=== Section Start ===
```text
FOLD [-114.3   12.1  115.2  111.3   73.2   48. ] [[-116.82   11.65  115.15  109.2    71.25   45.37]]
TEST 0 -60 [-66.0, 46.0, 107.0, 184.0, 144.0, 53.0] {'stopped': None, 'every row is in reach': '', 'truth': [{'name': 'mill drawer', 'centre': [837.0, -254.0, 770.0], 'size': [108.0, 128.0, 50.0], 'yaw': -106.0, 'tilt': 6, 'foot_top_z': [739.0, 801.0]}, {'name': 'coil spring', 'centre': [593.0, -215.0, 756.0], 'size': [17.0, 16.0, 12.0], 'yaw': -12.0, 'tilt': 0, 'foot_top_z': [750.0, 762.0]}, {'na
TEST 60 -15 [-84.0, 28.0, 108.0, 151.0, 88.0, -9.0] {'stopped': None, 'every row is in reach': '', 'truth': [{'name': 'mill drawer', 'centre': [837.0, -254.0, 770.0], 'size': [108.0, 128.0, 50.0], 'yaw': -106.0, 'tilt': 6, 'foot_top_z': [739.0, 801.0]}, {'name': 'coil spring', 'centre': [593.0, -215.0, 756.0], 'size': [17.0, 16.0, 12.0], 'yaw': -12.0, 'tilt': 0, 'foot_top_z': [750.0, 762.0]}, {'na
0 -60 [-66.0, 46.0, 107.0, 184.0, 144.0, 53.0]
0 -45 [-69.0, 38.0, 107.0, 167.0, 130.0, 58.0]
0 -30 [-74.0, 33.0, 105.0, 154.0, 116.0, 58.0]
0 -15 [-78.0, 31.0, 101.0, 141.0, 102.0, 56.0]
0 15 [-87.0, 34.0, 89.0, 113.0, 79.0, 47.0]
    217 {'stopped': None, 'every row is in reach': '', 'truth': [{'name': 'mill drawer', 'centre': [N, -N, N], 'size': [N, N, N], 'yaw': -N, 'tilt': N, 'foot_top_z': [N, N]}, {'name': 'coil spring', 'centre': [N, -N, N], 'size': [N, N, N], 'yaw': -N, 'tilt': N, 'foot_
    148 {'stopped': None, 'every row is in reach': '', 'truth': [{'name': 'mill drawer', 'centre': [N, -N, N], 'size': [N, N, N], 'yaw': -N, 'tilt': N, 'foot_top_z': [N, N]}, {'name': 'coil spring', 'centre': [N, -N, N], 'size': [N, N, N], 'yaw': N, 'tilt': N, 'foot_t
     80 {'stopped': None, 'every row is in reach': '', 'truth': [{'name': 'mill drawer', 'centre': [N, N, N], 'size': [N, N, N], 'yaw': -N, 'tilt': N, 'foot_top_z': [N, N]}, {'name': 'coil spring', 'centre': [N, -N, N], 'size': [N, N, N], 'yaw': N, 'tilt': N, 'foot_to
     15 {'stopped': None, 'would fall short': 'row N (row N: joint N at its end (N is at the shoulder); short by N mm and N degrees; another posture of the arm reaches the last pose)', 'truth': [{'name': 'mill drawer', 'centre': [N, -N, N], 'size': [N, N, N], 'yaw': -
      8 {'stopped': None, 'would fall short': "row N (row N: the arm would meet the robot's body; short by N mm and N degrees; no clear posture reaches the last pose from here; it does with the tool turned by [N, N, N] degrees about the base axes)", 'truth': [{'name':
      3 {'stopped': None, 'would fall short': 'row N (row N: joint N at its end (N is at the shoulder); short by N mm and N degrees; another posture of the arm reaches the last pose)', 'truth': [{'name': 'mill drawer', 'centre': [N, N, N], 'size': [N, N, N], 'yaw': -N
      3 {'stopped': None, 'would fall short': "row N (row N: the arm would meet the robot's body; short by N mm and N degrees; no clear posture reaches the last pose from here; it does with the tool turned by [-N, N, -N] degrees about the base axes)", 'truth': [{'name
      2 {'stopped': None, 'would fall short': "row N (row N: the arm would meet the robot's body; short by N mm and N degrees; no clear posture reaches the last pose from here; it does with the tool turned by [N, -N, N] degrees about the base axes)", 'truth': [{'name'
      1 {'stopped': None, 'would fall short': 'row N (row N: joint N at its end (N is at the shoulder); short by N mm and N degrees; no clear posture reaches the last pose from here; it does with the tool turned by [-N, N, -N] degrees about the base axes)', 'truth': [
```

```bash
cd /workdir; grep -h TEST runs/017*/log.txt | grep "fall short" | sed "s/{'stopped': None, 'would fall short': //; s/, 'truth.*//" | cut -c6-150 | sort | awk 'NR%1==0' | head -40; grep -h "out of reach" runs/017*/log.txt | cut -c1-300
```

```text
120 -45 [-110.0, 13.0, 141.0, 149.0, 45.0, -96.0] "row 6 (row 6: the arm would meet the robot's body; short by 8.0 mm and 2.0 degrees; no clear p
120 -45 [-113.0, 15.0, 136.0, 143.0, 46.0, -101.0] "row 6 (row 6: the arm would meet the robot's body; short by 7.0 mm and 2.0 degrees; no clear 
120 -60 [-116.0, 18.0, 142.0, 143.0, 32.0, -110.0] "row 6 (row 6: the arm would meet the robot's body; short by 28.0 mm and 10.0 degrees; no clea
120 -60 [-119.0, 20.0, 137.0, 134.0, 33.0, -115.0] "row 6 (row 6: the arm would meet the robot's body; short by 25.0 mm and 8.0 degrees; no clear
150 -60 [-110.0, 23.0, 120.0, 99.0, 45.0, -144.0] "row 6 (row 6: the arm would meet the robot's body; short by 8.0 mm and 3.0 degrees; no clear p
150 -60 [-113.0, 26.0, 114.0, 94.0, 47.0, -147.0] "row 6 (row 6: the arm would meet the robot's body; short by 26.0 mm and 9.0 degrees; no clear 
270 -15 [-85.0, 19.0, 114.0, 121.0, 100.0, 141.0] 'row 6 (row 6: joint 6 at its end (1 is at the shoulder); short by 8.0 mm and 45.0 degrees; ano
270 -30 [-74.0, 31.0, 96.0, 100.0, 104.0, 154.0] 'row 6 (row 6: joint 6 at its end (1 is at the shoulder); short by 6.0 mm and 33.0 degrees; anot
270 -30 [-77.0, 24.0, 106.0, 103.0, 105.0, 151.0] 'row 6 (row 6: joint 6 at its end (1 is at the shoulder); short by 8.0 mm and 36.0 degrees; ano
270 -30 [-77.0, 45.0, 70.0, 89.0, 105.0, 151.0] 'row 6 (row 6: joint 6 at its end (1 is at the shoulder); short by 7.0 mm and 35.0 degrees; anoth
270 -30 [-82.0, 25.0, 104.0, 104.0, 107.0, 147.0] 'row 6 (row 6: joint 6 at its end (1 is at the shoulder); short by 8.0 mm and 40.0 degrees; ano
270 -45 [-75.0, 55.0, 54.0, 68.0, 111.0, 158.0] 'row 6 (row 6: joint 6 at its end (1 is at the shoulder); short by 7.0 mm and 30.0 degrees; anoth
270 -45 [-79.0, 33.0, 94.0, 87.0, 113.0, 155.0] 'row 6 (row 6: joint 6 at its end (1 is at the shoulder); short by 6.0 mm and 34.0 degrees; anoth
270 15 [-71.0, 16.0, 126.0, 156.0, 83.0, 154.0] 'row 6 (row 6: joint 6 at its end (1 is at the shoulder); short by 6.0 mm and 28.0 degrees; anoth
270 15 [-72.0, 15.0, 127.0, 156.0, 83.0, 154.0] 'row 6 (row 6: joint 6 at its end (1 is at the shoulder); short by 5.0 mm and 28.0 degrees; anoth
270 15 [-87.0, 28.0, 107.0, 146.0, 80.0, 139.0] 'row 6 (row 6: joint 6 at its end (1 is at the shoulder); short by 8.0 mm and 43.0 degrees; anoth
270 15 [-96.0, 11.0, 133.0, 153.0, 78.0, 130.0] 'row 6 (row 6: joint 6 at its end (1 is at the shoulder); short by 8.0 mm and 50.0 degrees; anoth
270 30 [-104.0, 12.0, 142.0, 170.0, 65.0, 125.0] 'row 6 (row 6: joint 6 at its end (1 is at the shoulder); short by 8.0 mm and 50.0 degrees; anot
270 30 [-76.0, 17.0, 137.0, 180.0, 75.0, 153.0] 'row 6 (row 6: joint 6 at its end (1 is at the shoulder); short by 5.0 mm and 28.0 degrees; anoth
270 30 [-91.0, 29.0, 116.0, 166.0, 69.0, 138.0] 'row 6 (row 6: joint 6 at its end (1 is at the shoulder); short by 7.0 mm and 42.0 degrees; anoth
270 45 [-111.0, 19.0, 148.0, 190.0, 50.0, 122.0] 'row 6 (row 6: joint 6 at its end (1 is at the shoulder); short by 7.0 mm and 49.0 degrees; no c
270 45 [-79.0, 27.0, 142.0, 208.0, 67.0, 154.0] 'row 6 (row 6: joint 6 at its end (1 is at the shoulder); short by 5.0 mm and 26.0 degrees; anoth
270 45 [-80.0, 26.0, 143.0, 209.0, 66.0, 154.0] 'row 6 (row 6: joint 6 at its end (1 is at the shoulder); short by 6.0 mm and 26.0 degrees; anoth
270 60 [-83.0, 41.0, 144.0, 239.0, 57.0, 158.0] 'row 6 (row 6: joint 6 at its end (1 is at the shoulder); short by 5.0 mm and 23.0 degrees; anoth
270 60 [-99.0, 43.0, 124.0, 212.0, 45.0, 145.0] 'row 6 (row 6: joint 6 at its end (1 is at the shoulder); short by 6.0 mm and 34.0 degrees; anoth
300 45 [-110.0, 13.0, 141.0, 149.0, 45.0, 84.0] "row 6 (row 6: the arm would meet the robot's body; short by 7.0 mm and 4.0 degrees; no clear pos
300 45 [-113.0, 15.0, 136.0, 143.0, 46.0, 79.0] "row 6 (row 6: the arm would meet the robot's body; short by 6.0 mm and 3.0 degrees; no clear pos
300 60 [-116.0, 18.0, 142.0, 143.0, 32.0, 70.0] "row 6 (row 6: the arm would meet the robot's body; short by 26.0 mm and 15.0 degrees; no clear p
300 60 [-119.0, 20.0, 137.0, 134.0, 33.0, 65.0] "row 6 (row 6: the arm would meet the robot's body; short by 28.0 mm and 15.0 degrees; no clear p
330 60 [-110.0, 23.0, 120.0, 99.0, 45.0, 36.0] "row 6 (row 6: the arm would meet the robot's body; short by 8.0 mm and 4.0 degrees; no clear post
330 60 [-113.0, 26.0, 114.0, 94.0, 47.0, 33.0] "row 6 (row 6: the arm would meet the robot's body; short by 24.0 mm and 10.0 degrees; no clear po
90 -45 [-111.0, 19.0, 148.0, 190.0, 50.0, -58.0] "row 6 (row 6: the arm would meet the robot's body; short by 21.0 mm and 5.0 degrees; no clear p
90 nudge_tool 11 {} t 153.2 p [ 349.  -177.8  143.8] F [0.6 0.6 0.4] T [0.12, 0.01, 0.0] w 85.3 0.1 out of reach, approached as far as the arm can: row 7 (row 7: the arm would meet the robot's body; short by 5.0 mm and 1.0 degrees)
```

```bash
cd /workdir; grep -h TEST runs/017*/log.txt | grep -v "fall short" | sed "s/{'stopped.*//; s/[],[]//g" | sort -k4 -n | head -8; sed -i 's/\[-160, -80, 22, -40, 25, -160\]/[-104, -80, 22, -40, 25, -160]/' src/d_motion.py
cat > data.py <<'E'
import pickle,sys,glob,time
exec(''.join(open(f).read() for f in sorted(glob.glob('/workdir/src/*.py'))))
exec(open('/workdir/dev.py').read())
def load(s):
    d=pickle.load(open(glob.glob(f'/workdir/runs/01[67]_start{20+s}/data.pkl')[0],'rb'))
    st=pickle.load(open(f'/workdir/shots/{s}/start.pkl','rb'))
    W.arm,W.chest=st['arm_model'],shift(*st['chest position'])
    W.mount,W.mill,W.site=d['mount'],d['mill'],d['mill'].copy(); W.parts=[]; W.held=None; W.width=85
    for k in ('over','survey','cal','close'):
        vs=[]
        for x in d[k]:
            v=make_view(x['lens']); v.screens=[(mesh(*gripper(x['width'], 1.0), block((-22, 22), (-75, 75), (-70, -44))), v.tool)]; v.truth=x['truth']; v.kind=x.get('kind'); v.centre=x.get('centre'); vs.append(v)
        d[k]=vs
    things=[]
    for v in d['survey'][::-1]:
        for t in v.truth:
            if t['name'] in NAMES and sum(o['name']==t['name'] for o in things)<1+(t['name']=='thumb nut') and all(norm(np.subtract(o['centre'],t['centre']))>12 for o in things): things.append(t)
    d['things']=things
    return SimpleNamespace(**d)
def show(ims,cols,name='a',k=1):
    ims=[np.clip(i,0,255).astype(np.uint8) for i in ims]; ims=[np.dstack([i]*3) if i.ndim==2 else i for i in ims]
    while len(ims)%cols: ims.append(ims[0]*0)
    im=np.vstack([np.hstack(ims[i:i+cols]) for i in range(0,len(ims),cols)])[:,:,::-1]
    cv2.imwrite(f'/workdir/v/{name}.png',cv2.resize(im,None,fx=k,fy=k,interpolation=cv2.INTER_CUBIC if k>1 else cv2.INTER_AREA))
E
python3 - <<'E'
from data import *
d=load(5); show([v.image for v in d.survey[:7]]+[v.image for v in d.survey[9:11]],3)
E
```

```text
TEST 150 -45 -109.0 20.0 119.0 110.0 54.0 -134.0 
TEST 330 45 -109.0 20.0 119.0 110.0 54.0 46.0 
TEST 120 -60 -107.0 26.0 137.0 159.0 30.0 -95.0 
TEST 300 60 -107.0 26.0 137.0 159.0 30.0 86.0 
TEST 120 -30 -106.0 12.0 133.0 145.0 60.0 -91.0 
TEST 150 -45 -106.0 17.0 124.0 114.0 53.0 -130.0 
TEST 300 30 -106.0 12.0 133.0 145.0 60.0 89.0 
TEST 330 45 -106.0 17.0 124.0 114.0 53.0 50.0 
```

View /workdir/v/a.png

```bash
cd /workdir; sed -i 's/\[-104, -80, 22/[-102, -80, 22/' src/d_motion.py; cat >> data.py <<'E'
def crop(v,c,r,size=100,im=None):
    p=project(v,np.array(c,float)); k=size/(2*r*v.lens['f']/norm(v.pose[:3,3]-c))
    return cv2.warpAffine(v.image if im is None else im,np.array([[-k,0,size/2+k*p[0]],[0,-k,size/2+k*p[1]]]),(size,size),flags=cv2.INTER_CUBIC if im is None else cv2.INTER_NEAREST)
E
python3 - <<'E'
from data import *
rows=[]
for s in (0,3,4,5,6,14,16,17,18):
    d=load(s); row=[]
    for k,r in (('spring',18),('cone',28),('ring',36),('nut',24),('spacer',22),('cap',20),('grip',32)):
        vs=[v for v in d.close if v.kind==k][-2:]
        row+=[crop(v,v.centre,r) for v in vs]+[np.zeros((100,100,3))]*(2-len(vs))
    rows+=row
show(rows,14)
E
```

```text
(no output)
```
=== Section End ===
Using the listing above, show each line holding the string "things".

    things=[]
            if t['name'] in NAMES and sum(o['name']==t['name'] for o in things)<1+(t['name']=='thumb nut') and all(norm(np.subtract(o['centre'],t['centre']))>12 for o in things): things.append(t)
    d['things']=things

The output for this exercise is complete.